SPLIT

First things first: Split is not a film about mental illness, it’s a thriller.

Those hoping for Hollywood to finally do Dissociative Identity Disorder some semblance of justice, following decades of films featuring more than one personality per cast member, will be sorely disappointed. The linking of the mental condition with inherently widely disparate personalities and violent/sociopathic characters, in this case James McAvoy’s Kevin, if good fodder for a couple of hour’s entertainment like most films is anything but realistic.

Now on to the movie. Having achieved a return to form with last year’s marvellous back-to-basics shocker The Visit, Director M. Night Shyamalan’s much-anticipated Split, if thrilling, is, regrettably, not very scary. Similarly a bottle-shocker with characters you can count on your fingers, (not counting, of course, Kevin’s 23, and perhaps 24 distinct identities), Kevin’s personality ‘horde’ kidnaps three young women, holding them in anticipation of the arrival of something called ‘the Beast.’ Casey, the outsider amongst them (break-out talent Anya Taylor-Joy), attempts to communicate with any or all of Kevin’s personalities, while her fellow detainees try to break out.

With none among the three given too much opportunity for range beyond being perpetually frightened or facilitating the unfurling of Kevin’s many personas, the Morgan star nevertheless champions a deceptively complex character with which Shyamalan, in the film’s later stages, makes extremely strained attempts to draw parallels with Split’s central figure, without which the film would not be nearly as compelling.  Obsessed with pseudo-exploring the intricacies of Kevin’s condition rather than actually creating suspense or scares, of which there are few, with his psychiatrist Dr Fletcher (Betty Buckley) literally staging a Skype lecture to explain aspects of Kevin’s condition, Split falls into the trap perhaps inevitable in the case of Psycho of having to pause the action for lengths to explain just what the filmmakers are trying to achieve.

Today’s filmic audience however, unlike 50 years ago, are much more accustomed to psychological thrillers and speculative pop-psychology, and could easily have done without the lengthy exposition and therapy sessions; the backgrounder on Kevin and the less expected plot developments, more akin to science-fiction fare than a straight up thriller, being covered to great effect through a simple exchange between Kevin and his Doctor in the film’s penultimate stage. Similarly, Casey’s backstory, told sparingly through flashbacks and central to the film’s conclusion, could more than ably have been implied, if inexplicitly, through her reactions to Kevin and the others and the events of the film’s final sequence; Shyamalan’s chosen narrative device instead breaking up the tension and negating the promise of the kind of suspense-laden denouement evidenced in his earlier achievements.

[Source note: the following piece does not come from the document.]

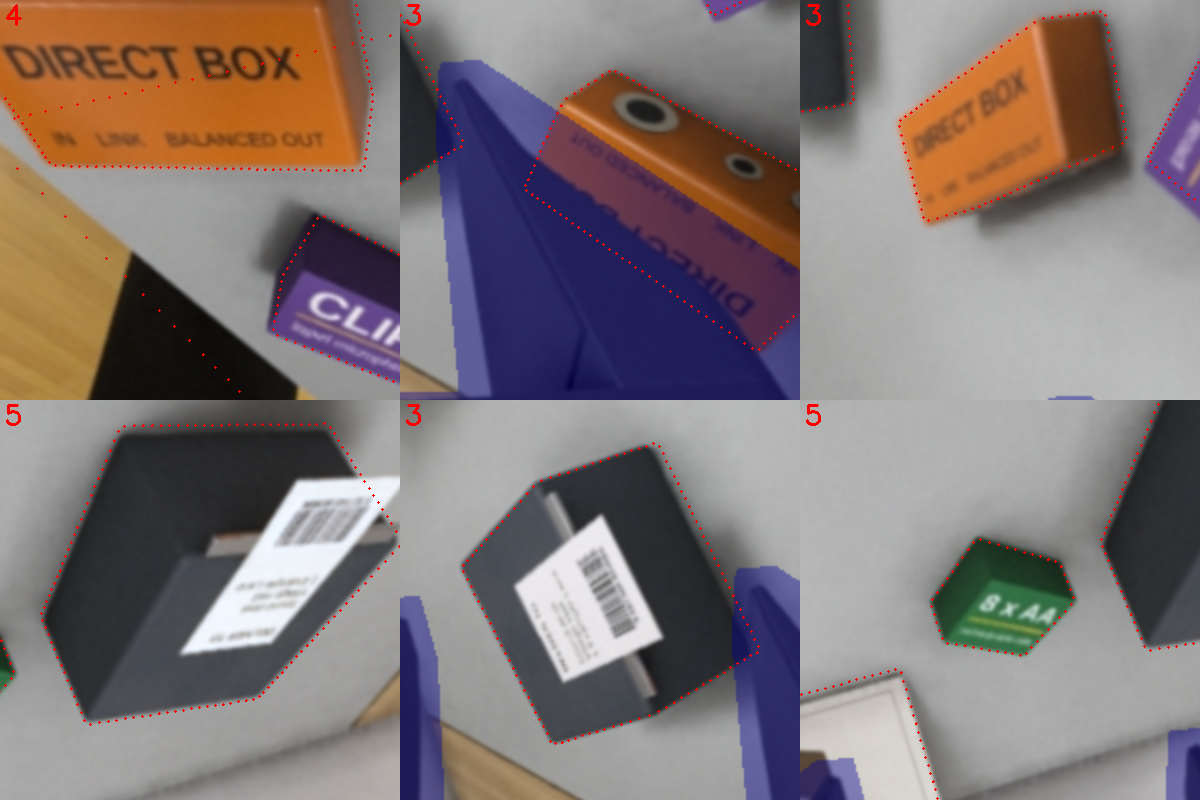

Best when McAvoy is left to his devices or draws on his character’s comedic edge, his cycling through Kevin’s personalities over only a matter of minutes in one sequence offers a glimpse of what the film could have been should Split’s focus have been less on the implications of Kevin’s condition and more about the mesmerising interactions between the few cast members.

The surprise concluding scene, which will either produce a groan or a cheer depending on your view of Shyamalan’s body of work, and certainly the latter for this author, like Split’s trailer promises a great deal more than Shyamalan can necessarily, but will hopefully deliver in his, inevitably imminent, future projects.